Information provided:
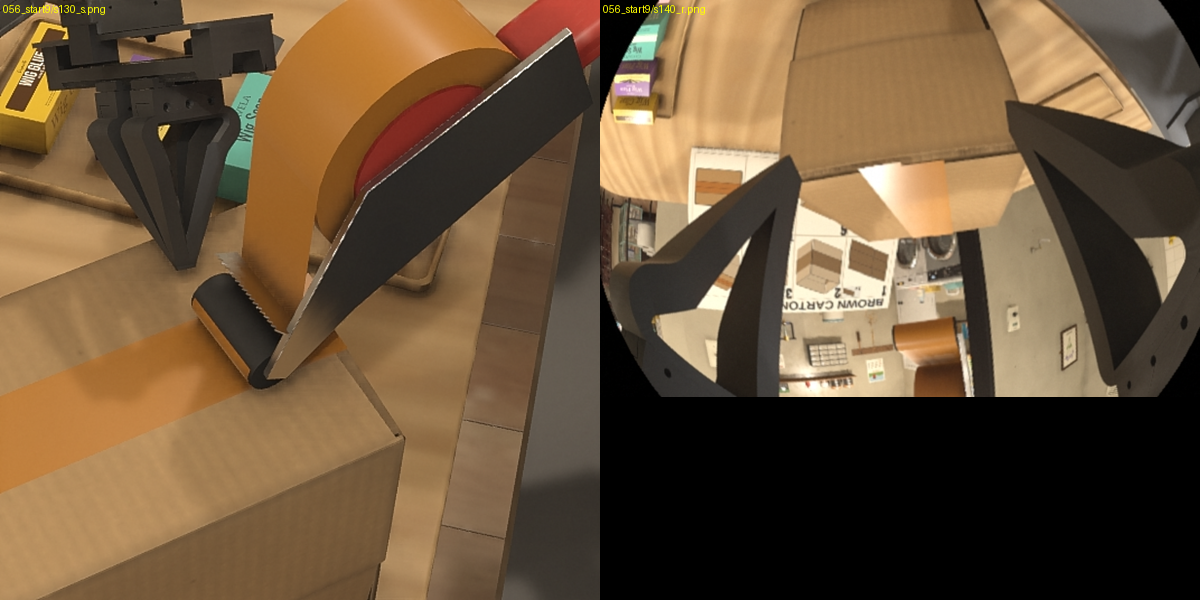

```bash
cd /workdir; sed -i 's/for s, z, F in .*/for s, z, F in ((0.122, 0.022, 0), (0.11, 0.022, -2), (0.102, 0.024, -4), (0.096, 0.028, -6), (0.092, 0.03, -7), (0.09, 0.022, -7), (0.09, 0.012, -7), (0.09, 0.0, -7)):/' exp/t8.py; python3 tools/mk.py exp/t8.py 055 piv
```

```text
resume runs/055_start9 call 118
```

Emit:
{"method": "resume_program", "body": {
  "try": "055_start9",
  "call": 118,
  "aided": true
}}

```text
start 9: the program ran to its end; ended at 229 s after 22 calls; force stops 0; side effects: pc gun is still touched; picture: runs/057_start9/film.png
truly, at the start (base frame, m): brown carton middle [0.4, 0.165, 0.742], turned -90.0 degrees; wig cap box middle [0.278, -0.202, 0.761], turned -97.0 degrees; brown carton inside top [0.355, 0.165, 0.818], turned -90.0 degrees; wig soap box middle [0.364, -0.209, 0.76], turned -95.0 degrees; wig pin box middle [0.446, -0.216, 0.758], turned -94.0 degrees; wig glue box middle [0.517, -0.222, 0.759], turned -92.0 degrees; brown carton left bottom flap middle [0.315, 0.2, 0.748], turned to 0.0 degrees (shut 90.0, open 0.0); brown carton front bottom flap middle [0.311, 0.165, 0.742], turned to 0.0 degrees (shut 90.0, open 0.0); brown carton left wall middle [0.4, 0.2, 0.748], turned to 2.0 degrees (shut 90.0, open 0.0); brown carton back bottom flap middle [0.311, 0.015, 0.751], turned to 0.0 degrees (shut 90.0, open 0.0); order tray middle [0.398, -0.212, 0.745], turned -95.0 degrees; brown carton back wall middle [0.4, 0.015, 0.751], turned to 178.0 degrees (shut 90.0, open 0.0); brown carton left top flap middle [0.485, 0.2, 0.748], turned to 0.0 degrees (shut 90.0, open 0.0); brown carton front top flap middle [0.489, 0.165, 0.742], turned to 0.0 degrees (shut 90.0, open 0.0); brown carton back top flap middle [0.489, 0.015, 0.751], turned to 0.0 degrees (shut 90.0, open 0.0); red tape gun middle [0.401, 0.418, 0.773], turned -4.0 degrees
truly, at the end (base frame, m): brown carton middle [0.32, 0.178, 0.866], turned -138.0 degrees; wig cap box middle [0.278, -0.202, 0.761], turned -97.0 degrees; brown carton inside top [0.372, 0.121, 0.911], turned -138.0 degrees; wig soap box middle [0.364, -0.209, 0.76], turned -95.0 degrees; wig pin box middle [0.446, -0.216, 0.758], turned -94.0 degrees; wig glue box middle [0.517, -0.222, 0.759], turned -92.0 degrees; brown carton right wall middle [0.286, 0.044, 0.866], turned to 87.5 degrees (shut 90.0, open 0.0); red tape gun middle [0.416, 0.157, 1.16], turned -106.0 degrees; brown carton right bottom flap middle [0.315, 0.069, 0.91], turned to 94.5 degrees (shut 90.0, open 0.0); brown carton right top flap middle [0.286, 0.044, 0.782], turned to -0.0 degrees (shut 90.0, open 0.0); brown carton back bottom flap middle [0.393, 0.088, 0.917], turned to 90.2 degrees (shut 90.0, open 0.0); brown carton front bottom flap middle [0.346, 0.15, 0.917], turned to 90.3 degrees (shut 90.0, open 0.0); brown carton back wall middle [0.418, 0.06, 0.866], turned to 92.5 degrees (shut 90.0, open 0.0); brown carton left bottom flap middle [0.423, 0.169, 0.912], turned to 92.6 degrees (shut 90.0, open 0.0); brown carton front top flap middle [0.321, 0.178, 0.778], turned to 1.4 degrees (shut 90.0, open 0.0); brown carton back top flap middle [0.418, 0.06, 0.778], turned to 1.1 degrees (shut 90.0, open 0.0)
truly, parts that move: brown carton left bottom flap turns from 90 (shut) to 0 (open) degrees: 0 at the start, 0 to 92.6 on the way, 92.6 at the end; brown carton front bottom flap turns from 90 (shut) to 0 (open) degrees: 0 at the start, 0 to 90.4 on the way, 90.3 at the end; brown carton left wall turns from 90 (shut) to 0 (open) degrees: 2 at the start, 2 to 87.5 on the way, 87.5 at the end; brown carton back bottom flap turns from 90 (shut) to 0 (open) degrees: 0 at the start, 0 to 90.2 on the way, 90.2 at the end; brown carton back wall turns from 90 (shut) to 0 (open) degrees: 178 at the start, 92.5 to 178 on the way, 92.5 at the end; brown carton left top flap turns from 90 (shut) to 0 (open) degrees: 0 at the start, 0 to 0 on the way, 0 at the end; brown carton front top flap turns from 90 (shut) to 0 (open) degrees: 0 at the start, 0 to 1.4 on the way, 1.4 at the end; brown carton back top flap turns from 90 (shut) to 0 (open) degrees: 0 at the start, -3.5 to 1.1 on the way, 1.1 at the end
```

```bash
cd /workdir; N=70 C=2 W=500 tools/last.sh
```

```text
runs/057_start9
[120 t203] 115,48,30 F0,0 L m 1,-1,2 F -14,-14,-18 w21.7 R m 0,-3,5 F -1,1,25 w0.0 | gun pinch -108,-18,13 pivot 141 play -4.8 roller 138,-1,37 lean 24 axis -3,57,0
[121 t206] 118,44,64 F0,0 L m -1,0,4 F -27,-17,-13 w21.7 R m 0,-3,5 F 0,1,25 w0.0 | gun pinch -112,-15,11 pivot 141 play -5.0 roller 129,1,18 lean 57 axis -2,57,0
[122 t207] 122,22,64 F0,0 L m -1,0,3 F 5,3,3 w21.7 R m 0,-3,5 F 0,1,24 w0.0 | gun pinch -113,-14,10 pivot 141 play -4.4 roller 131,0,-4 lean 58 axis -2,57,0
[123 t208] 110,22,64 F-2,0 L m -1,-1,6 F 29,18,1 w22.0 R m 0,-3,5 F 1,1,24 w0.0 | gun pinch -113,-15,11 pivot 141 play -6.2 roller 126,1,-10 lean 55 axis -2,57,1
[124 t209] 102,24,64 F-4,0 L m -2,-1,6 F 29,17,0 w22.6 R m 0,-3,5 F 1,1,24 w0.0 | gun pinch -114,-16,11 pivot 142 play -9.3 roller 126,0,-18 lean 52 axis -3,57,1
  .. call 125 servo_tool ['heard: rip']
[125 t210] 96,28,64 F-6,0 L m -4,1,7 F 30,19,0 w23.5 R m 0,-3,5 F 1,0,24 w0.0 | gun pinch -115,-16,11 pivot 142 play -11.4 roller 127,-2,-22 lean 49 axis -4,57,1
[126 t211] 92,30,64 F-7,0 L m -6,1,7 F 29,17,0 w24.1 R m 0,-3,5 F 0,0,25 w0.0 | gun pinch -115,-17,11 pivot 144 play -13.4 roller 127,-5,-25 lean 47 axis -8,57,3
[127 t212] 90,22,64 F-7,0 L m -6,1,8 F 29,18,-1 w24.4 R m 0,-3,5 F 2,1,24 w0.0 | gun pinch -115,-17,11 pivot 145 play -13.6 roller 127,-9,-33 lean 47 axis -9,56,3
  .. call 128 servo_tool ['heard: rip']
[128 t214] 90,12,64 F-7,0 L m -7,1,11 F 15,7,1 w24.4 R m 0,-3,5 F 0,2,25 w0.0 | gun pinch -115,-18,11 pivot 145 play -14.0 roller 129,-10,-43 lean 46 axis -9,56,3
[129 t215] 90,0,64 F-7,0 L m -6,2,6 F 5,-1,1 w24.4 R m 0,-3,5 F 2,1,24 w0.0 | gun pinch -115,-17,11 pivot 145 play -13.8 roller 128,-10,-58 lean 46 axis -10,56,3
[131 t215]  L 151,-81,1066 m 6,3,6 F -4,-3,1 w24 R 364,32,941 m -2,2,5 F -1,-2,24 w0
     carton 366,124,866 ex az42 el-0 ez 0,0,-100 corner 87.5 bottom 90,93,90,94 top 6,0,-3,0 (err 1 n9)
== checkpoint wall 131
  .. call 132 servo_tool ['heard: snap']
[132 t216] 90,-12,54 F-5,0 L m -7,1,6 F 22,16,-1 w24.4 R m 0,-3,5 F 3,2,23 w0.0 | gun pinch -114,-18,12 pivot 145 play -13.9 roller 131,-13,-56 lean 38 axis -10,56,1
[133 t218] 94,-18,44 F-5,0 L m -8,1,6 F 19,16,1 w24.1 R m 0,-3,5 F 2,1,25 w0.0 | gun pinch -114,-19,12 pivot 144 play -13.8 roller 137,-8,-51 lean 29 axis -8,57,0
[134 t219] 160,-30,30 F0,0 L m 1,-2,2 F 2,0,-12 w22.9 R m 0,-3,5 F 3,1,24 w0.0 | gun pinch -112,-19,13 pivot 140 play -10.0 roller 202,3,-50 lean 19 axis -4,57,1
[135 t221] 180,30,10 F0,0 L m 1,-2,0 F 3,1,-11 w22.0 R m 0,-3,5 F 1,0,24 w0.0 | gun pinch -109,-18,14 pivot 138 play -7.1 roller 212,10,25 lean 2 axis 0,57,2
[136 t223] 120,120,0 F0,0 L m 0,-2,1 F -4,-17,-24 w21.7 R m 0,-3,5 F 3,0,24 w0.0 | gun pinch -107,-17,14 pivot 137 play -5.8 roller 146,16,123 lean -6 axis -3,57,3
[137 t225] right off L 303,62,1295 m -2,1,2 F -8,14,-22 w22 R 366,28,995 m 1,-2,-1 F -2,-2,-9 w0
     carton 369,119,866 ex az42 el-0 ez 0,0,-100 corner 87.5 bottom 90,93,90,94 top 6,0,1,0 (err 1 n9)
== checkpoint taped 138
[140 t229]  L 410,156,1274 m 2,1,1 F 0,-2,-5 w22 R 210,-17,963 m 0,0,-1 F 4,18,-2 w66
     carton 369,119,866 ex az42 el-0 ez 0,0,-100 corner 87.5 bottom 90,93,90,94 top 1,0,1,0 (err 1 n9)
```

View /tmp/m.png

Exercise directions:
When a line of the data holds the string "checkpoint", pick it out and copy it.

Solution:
== checkpoint wall 131
== checkpoint taped 138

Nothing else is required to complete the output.